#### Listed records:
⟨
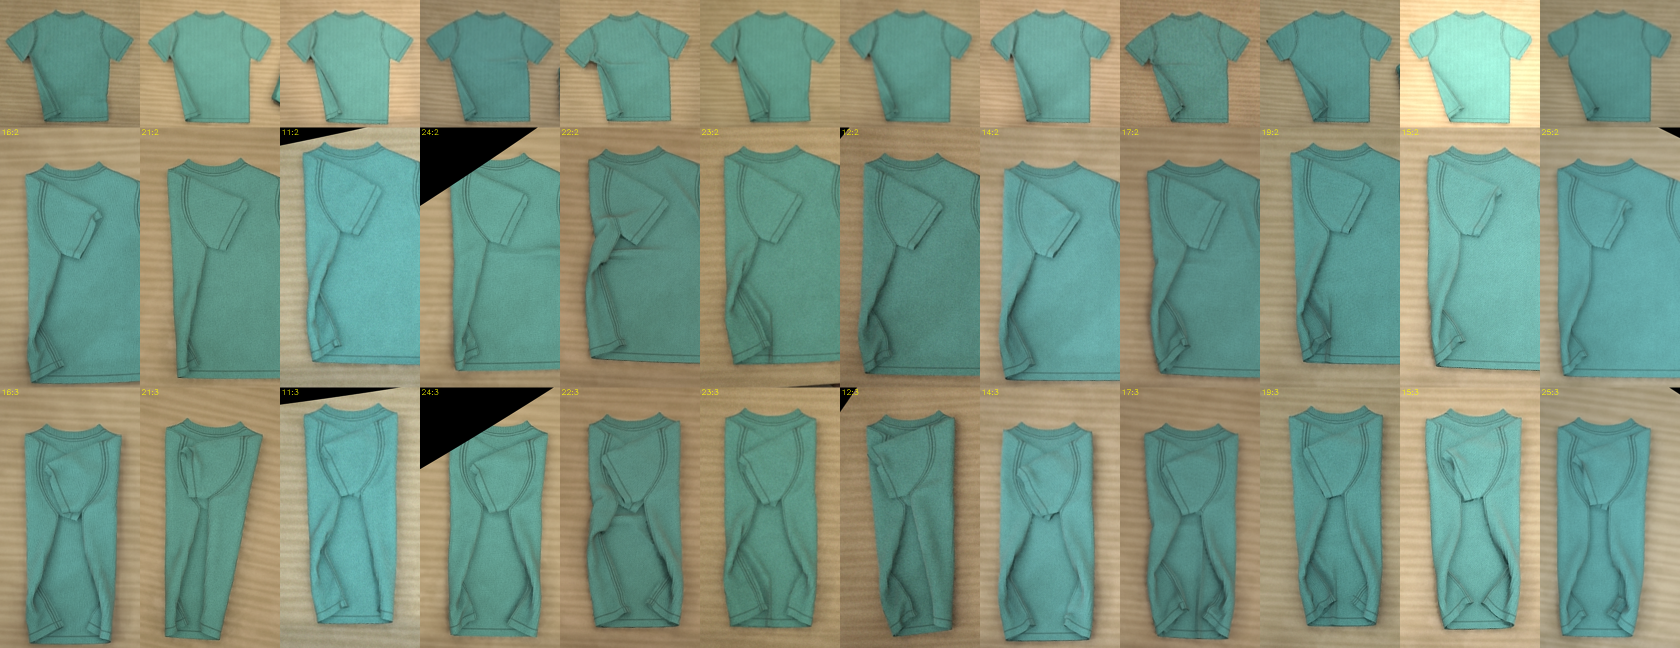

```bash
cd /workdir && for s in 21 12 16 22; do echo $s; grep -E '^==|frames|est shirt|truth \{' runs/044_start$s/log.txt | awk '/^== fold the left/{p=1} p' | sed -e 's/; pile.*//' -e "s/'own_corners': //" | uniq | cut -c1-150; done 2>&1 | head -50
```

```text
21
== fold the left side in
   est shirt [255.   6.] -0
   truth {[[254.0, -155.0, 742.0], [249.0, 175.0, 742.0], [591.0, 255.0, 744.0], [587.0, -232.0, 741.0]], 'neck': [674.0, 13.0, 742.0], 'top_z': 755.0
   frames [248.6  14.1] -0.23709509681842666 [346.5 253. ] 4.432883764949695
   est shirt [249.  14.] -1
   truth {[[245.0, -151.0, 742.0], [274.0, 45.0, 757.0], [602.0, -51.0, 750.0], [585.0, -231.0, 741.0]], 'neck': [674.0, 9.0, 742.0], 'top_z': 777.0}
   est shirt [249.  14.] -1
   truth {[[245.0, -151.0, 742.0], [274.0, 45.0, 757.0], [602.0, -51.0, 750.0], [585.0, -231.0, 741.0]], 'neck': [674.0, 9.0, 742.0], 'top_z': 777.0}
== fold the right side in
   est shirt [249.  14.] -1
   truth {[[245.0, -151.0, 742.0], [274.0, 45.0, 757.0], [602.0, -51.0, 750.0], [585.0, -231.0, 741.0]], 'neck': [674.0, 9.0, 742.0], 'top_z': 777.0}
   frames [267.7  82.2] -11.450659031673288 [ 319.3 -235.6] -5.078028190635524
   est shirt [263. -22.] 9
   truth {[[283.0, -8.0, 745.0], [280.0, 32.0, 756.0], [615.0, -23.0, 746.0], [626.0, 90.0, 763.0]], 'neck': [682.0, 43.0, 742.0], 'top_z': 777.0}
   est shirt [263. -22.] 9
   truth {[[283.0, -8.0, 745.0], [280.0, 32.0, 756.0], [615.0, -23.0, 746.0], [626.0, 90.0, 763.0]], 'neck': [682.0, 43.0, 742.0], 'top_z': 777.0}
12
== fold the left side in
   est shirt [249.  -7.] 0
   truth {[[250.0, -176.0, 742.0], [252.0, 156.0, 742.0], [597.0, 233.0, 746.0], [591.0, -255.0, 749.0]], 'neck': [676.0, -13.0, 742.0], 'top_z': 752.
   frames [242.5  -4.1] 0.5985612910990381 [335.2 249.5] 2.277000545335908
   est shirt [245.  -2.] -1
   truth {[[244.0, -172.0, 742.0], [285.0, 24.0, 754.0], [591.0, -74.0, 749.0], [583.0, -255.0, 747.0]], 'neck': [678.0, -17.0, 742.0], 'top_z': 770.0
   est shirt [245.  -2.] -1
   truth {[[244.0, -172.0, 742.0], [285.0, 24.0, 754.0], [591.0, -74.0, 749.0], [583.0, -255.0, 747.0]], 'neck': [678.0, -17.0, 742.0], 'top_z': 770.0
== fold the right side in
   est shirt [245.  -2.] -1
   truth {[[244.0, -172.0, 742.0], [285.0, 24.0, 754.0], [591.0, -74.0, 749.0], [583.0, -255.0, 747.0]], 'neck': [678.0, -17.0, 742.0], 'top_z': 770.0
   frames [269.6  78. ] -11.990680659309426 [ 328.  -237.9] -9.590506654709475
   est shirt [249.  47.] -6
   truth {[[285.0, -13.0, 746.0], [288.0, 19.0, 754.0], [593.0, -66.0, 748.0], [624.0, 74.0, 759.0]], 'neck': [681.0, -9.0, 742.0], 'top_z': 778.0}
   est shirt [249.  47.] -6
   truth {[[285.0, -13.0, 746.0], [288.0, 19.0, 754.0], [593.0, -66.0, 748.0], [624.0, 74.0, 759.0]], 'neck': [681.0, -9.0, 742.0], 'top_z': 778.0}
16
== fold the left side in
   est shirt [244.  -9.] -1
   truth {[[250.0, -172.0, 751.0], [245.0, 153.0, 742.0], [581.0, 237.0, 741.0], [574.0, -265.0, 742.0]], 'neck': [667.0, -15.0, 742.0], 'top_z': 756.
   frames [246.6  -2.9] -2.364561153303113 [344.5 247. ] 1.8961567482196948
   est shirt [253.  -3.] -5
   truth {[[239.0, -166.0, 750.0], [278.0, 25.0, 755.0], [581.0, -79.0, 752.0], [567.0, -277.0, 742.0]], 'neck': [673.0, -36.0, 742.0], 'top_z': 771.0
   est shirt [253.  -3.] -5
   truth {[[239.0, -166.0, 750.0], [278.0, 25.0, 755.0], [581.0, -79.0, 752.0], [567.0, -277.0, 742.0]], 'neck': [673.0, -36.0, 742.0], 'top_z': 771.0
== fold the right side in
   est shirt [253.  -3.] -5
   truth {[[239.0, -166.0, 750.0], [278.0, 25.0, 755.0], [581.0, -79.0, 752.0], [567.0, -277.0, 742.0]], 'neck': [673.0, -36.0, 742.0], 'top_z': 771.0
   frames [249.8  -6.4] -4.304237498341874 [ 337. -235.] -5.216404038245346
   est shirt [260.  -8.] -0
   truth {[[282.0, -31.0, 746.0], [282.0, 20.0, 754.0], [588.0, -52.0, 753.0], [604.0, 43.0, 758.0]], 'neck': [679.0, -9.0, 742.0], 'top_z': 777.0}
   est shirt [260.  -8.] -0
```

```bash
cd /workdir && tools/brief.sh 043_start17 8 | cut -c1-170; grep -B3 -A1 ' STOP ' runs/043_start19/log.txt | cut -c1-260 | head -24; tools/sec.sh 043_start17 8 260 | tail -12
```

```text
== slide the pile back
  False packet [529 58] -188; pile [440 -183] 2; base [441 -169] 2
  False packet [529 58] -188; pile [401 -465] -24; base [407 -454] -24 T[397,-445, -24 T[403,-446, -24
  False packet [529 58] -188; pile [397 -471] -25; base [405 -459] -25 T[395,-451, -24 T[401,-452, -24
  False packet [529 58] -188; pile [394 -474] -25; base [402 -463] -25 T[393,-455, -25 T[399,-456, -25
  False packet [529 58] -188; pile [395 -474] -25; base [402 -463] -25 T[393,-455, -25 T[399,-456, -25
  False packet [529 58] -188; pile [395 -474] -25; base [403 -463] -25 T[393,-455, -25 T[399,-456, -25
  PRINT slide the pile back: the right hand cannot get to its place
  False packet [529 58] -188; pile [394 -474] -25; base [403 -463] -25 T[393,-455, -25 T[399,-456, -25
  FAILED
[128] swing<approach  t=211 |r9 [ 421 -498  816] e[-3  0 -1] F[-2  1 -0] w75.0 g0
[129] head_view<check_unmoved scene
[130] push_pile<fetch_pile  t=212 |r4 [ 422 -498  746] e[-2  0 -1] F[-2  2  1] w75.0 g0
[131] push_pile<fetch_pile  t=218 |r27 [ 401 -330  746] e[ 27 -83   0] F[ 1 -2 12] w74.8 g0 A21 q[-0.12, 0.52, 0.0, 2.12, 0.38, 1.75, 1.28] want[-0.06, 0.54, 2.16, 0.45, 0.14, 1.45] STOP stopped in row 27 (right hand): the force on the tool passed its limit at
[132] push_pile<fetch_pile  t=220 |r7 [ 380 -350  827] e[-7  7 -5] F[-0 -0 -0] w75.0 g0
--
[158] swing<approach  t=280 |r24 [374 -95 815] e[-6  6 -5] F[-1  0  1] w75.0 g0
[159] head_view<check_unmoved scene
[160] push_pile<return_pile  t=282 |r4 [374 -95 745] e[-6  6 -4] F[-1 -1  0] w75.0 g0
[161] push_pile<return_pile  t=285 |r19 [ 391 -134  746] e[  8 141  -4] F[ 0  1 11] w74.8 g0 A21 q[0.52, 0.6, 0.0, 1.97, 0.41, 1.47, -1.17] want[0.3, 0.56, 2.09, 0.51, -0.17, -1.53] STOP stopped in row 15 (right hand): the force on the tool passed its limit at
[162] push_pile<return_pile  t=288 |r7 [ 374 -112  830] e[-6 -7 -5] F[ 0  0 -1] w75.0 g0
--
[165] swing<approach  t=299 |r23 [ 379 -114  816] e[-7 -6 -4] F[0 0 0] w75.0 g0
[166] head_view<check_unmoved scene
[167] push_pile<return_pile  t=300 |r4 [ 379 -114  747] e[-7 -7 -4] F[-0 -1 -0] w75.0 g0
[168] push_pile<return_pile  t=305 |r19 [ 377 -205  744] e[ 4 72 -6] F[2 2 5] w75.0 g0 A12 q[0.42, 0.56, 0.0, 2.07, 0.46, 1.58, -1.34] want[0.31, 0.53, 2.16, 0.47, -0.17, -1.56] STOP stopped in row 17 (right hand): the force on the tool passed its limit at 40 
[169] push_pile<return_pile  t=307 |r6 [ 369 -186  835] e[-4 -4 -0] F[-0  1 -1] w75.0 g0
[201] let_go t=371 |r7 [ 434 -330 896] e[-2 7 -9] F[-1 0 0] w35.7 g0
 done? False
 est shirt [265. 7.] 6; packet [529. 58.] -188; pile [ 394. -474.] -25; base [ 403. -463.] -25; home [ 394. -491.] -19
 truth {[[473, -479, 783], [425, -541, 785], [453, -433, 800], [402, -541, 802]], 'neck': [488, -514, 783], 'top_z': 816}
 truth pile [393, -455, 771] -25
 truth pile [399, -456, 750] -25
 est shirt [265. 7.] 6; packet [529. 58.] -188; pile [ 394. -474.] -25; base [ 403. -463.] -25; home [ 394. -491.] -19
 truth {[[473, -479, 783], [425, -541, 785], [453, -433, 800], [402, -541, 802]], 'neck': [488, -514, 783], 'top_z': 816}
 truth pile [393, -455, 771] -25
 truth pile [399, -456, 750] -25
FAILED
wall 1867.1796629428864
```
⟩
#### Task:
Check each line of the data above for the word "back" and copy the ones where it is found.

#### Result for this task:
== slide the pile back
  PRINT slide the pile back: the right hand cannot get to its place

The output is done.